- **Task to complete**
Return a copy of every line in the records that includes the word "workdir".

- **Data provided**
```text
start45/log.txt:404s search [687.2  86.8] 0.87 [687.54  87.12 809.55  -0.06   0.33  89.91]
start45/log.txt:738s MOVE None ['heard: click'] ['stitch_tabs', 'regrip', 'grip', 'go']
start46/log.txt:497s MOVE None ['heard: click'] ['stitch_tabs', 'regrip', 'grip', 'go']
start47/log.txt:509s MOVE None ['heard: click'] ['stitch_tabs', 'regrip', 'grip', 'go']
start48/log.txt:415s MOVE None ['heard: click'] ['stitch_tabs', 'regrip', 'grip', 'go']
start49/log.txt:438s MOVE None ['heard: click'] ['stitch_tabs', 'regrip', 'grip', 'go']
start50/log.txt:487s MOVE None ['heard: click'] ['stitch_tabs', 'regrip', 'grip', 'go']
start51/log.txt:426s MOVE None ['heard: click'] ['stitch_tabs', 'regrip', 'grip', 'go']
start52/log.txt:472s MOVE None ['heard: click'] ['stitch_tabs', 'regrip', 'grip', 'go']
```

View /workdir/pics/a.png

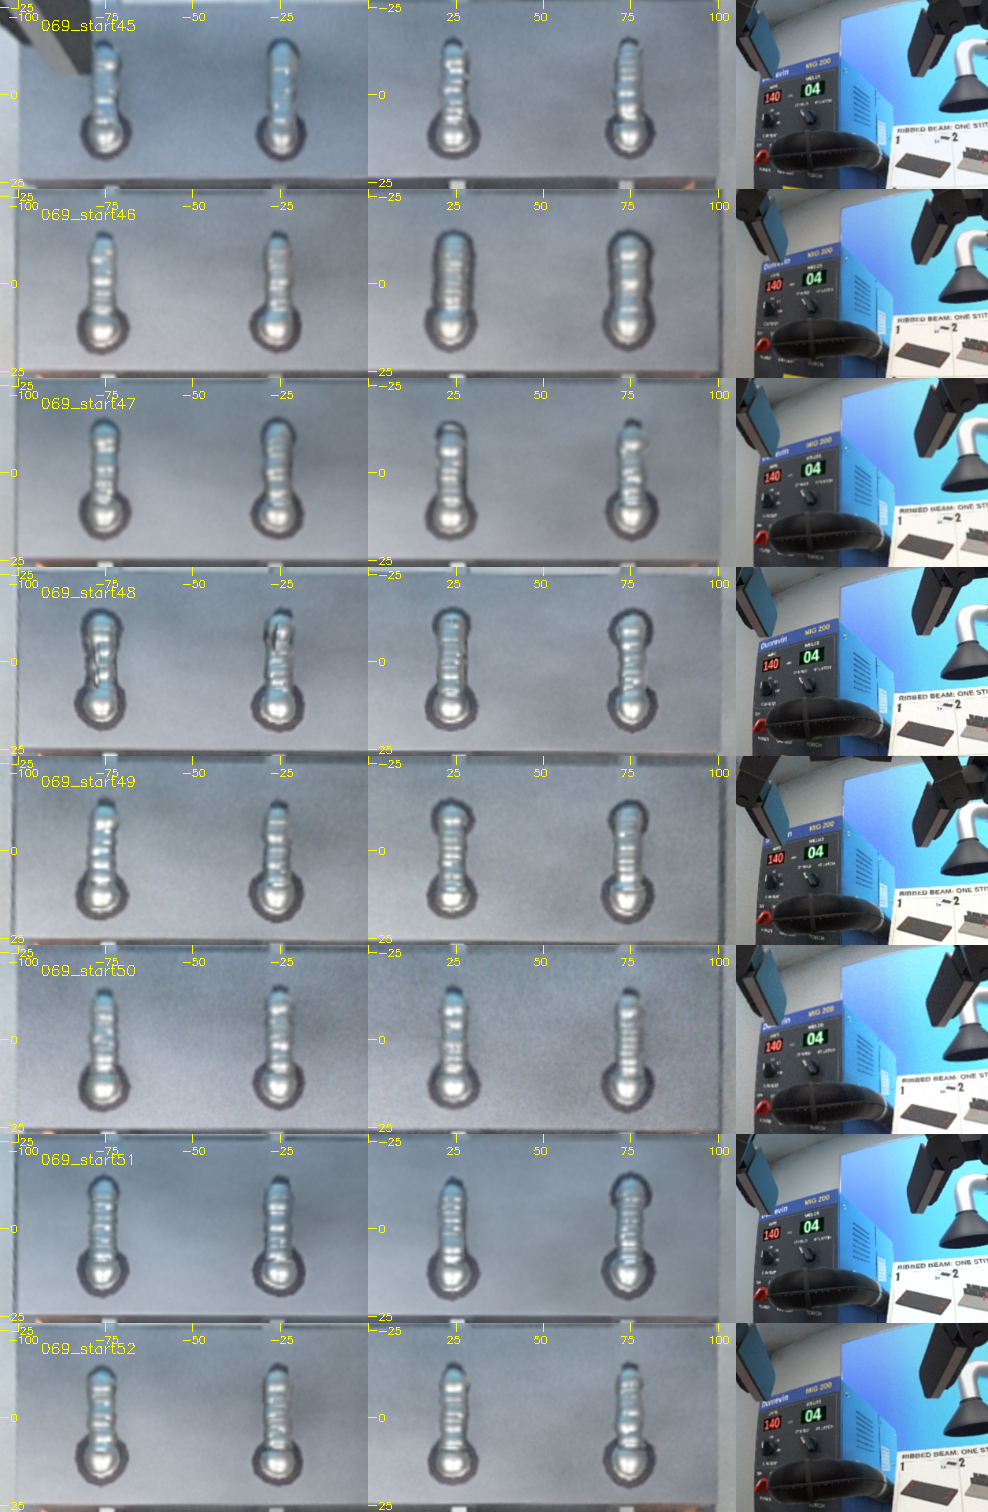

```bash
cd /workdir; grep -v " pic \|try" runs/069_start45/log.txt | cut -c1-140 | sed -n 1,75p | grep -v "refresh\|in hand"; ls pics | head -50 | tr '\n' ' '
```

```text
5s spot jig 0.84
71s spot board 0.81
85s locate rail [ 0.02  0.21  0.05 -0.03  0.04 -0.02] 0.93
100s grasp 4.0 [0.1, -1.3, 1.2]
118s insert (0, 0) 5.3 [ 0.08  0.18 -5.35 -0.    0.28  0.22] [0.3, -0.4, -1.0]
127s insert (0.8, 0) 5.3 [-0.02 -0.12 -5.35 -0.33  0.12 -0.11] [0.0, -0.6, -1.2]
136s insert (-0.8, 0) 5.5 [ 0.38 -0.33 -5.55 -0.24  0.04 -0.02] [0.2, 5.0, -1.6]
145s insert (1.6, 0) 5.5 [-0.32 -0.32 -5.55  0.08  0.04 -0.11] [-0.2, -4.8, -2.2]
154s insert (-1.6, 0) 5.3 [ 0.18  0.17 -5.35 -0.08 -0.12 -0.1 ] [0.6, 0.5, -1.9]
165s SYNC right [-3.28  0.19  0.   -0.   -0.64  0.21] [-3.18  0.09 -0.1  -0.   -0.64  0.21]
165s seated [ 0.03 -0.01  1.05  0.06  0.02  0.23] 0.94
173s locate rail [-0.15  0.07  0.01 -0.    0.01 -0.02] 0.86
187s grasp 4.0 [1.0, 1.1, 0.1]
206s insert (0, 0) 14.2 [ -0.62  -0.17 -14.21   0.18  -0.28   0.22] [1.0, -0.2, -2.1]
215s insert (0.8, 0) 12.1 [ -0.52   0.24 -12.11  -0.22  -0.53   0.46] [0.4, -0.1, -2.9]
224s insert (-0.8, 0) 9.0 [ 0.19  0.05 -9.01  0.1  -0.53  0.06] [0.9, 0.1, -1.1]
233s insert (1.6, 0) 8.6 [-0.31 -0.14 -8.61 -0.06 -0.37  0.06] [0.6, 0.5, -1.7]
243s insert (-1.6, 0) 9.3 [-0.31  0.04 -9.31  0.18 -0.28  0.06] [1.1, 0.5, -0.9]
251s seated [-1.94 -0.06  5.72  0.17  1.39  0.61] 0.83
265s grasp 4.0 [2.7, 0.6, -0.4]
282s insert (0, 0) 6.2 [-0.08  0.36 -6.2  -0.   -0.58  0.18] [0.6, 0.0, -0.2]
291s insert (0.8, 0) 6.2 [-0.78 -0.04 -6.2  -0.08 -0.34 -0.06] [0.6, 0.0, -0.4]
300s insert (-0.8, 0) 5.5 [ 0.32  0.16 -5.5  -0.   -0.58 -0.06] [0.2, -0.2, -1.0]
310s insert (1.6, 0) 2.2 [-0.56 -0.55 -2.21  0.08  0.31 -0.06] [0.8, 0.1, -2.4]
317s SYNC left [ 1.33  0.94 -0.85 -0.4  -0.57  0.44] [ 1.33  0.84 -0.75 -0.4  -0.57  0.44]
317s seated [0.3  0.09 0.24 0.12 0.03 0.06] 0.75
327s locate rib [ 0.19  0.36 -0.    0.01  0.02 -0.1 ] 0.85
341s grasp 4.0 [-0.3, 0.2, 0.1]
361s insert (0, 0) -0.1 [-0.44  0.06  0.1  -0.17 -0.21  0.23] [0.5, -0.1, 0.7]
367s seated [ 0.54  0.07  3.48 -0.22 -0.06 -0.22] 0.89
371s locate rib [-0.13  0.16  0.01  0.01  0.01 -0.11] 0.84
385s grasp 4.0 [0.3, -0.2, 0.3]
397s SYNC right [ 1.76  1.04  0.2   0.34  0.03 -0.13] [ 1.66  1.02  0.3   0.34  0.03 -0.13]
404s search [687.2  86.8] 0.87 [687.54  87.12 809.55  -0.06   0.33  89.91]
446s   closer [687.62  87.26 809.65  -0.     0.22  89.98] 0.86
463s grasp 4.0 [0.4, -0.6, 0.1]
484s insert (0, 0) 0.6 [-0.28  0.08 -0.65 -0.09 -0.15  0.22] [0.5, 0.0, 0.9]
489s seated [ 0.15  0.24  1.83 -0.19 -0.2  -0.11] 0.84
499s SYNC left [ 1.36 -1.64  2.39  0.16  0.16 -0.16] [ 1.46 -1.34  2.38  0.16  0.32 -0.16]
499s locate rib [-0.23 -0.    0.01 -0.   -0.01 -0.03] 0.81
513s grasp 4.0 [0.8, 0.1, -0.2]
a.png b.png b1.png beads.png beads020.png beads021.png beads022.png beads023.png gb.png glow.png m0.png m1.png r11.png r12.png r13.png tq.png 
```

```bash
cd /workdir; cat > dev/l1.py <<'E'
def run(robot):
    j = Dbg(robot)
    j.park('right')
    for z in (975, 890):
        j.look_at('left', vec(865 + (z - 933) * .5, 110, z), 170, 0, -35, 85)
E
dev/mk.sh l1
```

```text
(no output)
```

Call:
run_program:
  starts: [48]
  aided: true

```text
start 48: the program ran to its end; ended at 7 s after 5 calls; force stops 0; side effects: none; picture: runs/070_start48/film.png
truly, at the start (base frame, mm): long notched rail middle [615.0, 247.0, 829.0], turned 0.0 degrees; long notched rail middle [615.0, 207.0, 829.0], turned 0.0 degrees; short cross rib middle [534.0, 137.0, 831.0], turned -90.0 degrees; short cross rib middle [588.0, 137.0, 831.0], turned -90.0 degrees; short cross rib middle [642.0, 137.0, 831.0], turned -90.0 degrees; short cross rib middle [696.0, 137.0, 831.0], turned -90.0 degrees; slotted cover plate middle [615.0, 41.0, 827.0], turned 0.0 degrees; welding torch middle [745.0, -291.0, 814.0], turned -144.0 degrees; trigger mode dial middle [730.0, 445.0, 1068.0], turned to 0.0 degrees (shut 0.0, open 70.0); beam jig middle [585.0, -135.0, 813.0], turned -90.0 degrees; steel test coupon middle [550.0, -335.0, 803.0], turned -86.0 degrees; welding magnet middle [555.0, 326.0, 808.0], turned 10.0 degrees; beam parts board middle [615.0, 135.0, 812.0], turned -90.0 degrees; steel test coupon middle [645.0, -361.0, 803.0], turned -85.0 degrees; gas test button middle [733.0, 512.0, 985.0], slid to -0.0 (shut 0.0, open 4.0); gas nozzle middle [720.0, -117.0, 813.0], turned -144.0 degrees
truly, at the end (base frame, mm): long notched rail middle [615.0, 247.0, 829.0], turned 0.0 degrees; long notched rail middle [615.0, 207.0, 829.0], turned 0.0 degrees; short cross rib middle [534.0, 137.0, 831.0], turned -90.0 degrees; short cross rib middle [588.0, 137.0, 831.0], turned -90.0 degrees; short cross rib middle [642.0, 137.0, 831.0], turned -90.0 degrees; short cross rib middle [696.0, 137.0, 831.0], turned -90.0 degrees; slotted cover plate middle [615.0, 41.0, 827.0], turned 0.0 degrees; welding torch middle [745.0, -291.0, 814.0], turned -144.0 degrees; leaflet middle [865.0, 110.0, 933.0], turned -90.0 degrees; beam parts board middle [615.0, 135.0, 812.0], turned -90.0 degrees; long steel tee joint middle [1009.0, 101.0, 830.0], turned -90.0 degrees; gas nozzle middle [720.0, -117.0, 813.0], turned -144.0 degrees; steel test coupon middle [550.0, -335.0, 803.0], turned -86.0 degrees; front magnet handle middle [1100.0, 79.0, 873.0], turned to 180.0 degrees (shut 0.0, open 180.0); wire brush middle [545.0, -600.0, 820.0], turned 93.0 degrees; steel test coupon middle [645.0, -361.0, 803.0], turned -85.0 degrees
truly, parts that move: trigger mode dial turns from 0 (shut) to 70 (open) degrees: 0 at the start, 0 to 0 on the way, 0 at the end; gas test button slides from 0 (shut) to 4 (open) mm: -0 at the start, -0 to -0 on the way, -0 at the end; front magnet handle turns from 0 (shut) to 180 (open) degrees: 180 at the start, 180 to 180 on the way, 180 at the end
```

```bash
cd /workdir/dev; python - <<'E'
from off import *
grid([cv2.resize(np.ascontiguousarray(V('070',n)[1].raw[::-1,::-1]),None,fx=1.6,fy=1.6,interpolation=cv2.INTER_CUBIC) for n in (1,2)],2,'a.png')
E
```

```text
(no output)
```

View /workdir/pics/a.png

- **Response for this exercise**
View /workdir/pics/a.png
cd /workdir; grep -v " pic \|try" runs/069_start45/log.txt | cut -c1-140 | sed -n 1,75p | grep -v "refresh\|in hand"; ls pics | head -50 | tr '\n' ' '
cd /workdir; cat > dev/l1.py <<'E'
cd /workdir/dev; python - <<'E'
View /workdir/pics/a.png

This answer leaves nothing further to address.